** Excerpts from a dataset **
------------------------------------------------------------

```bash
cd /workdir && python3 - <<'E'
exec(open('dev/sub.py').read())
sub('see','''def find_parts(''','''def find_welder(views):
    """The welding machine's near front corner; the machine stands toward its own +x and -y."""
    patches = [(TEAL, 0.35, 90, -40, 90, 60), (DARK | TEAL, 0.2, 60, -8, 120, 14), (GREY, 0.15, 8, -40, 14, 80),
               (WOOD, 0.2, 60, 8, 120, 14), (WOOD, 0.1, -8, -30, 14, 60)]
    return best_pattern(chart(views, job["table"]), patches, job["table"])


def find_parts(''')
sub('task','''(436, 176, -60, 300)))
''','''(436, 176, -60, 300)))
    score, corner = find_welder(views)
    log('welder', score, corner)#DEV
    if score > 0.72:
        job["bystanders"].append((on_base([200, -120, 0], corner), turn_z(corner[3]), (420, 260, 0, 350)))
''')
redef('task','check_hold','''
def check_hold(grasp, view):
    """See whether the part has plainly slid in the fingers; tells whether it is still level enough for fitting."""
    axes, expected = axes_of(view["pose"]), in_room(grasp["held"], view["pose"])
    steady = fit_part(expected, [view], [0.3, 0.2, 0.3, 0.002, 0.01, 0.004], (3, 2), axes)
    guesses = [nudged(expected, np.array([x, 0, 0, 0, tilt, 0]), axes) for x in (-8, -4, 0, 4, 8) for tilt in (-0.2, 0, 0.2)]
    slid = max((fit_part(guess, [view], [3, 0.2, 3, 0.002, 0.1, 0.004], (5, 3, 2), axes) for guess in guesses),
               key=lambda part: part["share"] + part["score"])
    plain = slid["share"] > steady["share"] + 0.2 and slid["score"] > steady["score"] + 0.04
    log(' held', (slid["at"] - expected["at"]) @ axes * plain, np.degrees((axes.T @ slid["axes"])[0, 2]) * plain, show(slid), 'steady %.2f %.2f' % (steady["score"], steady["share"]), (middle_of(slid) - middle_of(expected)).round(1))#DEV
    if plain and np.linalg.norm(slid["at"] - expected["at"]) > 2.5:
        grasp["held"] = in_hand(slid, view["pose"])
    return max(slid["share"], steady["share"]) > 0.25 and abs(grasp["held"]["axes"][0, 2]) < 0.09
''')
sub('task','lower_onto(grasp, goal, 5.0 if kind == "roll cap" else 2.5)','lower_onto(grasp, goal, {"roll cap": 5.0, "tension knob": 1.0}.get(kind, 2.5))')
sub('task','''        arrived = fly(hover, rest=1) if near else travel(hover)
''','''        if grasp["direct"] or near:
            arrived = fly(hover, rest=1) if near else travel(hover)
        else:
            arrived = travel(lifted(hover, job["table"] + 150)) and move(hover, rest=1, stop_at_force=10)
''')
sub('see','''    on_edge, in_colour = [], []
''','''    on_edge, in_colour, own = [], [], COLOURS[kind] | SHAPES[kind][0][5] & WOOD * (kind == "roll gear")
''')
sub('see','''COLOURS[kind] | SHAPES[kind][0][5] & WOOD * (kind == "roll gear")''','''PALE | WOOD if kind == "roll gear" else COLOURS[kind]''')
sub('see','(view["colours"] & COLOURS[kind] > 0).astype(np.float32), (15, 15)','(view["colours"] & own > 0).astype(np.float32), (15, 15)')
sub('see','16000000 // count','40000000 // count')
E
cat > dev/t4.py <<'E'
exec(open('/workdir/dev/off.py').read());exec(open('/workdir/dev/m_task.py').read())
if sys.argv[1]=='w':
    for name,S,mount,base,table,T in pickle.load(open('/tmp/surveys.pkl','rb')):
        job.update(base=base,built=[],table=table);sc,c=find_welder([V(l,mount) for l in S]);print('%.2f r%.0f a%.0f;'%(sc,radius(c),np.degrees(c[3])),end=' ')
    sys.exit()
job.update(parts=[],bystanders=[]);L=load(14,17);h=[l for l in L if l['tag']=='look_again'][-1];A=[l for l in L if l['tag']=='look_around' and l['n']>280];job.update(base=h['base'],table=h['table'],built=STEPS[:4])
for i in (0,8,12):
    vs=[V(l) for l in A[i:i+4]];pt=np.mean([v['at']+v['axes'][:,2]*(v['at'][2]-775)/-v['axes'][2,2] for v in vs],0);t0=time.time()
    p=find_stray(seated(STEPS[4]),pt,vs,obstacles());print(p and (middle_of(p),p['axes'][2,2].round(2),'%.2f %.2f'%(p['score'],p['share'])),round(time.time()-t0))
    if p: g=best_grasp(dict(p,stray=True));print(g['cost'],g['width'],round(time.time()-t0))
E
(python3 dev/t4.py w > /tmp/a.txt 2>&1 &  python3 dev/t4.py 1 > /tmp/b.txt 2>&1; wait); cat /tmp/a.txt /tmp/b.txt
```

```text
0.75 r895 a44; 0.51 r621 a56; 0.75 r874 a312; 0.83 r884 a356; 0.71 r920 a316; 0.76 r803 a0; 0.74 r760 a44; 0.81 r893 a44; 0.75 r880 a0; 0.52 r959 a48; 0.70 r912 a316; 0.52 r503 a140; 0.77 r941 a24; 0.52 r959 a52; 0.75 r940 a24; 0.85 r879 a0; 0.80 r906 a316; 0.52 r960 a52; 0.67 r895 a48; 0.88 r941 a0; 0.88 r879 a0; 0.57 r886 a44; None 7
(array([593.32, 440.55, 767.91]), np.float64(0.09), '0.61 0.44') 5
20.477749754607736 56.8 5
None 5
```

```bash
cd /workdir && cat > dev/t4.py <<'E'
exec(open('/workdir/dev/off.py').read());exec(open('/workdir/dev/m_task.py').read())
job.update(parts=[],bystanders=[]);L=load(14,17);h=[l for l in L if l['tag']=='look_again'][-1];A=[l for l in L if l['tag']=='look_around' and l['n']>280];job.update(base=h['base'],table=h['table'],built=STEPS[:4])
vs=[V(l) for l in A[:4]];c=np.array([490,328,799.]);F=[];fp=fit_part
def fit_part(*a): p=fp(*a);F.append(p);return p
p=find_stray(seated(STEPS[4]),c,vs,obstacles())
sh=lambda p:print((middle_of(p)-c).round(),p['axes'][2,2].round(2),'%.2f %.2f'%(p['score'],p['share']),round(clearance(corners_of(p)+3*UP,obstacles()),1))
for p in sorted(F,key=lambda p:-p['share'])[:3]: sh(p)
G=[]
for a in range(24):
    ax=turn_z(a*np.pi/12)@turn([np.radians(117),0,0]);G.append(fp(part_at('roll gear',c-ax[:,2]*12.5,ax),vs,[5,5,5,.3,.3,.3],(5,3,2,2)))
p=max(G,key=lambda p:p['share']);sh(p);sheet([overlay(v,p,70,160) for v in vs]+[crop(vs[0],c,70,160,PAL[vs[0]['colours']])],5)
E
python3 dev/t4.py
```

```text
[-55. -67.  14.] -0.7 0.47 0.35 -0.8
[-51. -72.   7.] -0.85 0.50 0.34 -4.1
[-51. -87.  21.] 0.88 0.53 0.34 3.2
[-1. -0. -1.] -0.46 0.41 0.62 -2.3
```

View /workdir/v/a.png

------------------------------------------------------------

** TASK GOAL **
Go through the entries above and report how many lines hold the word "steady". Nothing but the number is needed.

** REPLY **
4